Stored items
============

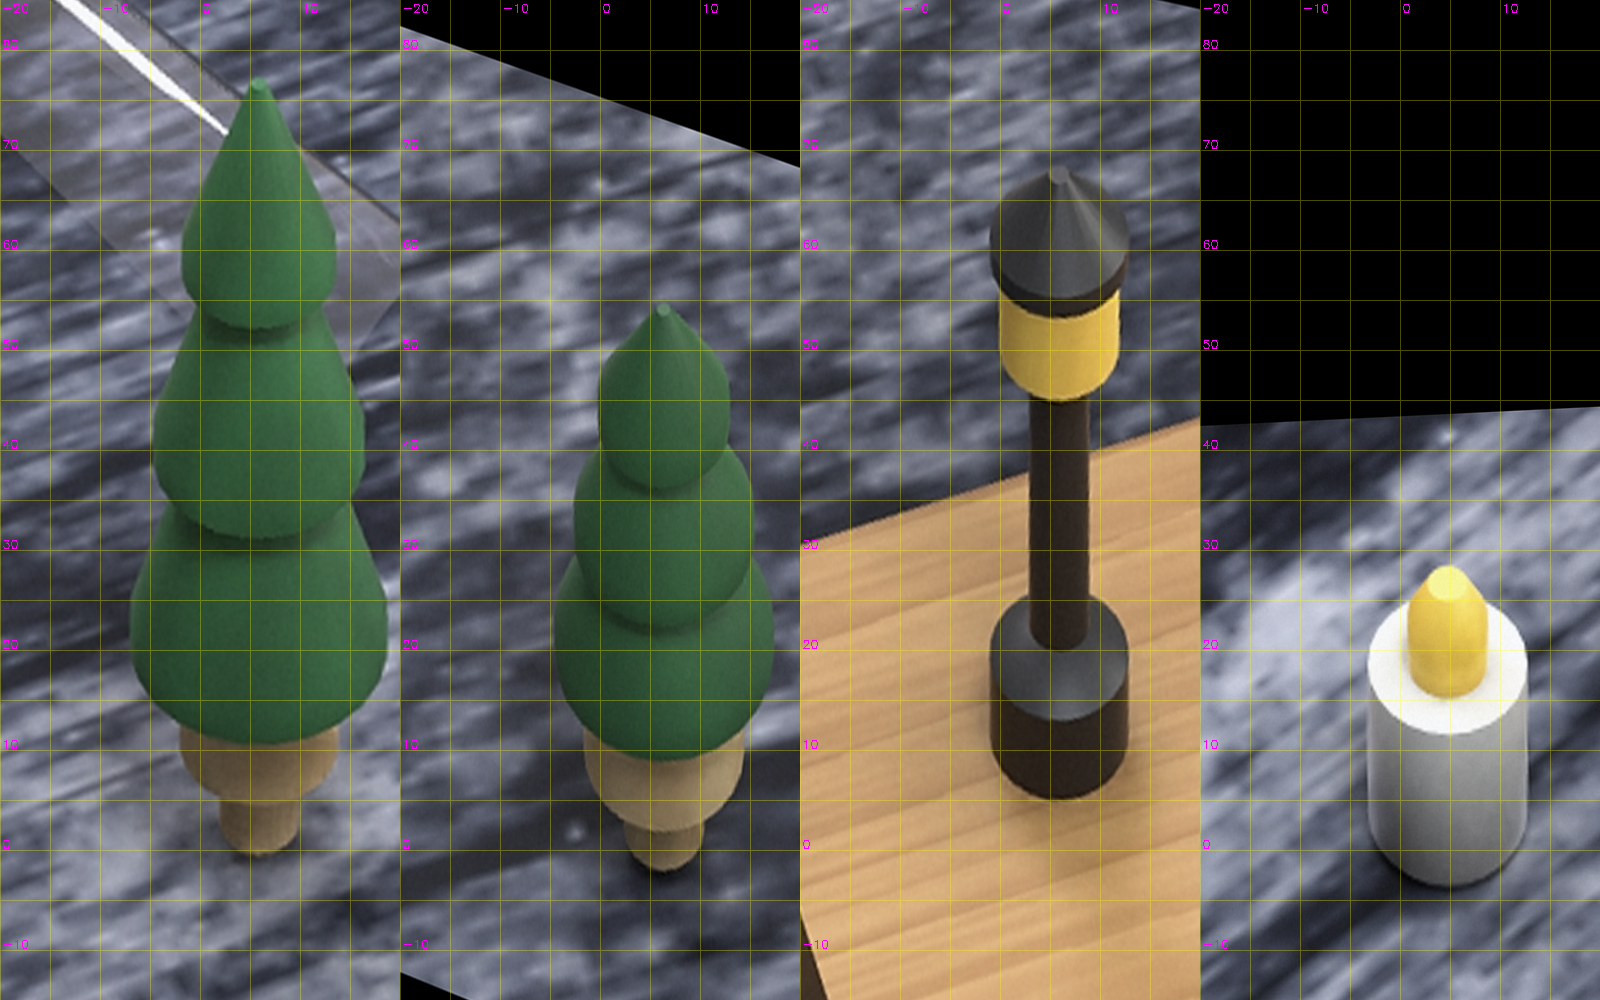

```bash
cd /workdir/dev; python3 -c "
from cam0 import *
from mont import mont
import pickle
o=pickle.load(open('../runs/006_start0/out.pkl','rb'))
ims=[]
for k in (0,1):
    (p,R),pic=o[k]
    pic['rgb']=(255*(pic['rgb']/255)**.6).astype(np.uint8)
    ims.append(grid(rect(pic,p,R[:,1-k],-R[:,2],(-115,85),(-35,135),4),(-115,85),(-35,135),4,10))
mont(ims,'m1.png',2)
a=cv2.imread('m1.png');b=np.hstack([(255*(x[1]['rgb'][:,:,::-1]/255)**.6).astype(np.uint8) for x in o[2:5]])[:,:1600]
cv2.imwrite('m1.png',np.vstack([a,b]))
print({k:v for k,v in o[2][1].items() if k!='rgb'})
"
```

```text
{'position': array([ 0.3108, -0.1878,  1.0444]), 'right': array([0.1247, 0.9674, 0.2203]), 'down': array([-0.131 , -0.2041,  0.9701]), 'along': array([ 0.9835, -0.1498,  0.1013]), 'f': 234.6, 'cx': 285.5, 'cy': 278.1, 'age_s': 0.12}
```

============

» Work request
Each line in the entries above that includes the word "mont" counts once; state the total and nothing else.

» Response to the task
2